A daily bulletin of news & opinion

6 March 2013

The death of Hugo Chavez will have ramifications far beyond the borders of Venezuela. From the White House to the Kremlin, Tehran and Damascus to Bogota and Brasilia, world leaders will today have to begin adjusting to life without El Comandante. For a man whose political ambitions were never limited to Venezuela alone it would have been a source of some pride that his death is today the first item at meetings in foreign ministries across the world.

His demise presents a series of opportunities and threats – for Venezuela, its allies and indeed those who were perhaps less than enamoured with Chavez, most notably the United States.
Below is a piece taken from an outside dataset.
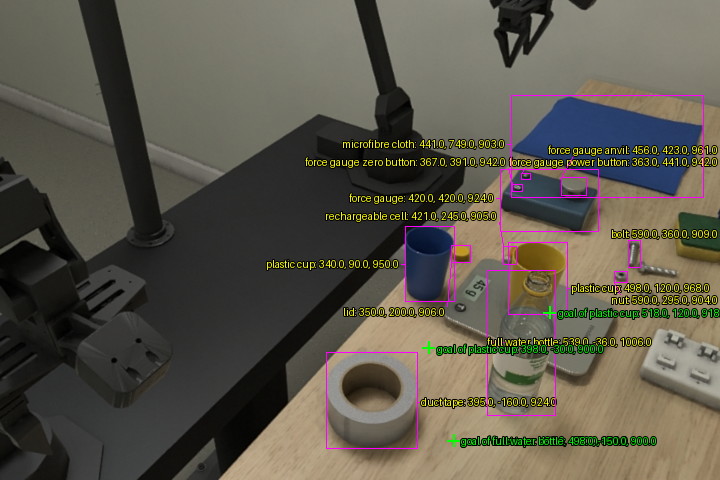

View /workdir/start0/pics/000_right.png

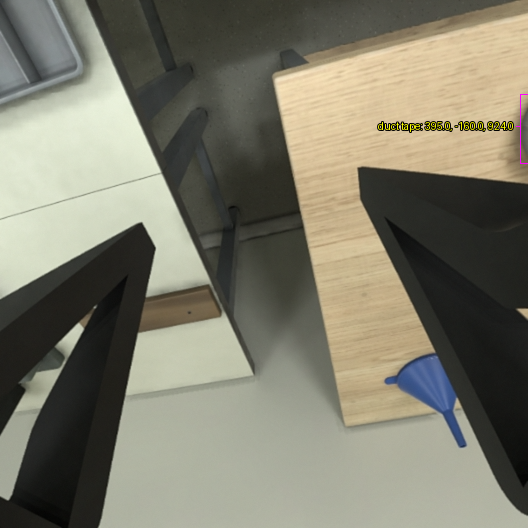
America has lost a bogeyman. The moustachioed former bus driver who will take Chavez’s place, Nicolás Maduro, is not the sort of man to make jokes comparing George W Bush to the devil, nor is he likely to embrace Mahmoud Ahmadinejad with quite such fervour. But the change in leadership offers President Obama the chance to recalibrate a relationship with Latin America as a whole, a relationship that a Pacific president embroiled in the Middle East has rarely given the attention it deserves.

Decades of American backing – covert or otherwise – for coup leaders and right-wing generals has damaged the country’s reputation south of the Rio Grande. Chavez’s anti-Americanism was partly borne out of the Bush administration’s tacit approval for the botched coup attempt that temporarily forced him from power in 2002.

On the rare occasions when Obama has turned his attention south his words have suggested a willingness to see the region as a partner, but the outsized persona of Chavez did not always make this easy. A rapprochement with Maduro would send a signal to La Paz, Quito and most importantly Havana that times are a-changing.

In Latin America itself, Chavez’s death will have implications. He never achieved his dream of a Latin America-wide Bolivarian revolution. His influence may have extended to Ecuador and Bolivia but elsewhere in the region, parties of the left looked to Lula da Silva in Brazil as the model to follow. Yet Chavez was admired even by those whose politics were diametrically opposed.

The complexities of Chavez, often ignored by many in the West, were better understood by his neighbours. While he had previously given support to FARC guerrillas in Colombia he was subsequently instrumental in bringing them to the negotiating table alongside the Colombian government. The talks currently taking place in Havana rested in large part on Chavez’s ability to persuade FARC leaders it was worth his while. A decade ago a Colombian president would perhaps be glad to see Chavez gone – Juan Manuel Santos certainly will not.

It is easy to portray Chavez as a demagogue, an anti-American, a tyrant. He was, at times, all these things. But the foreign-policy legacy he leaves is more complicated than that – in a unipolar world he was one of the few political leaders to offer a different vision, however unappealing that may have been to some.

Steve Bloomfield is Monocle’s foreign editor.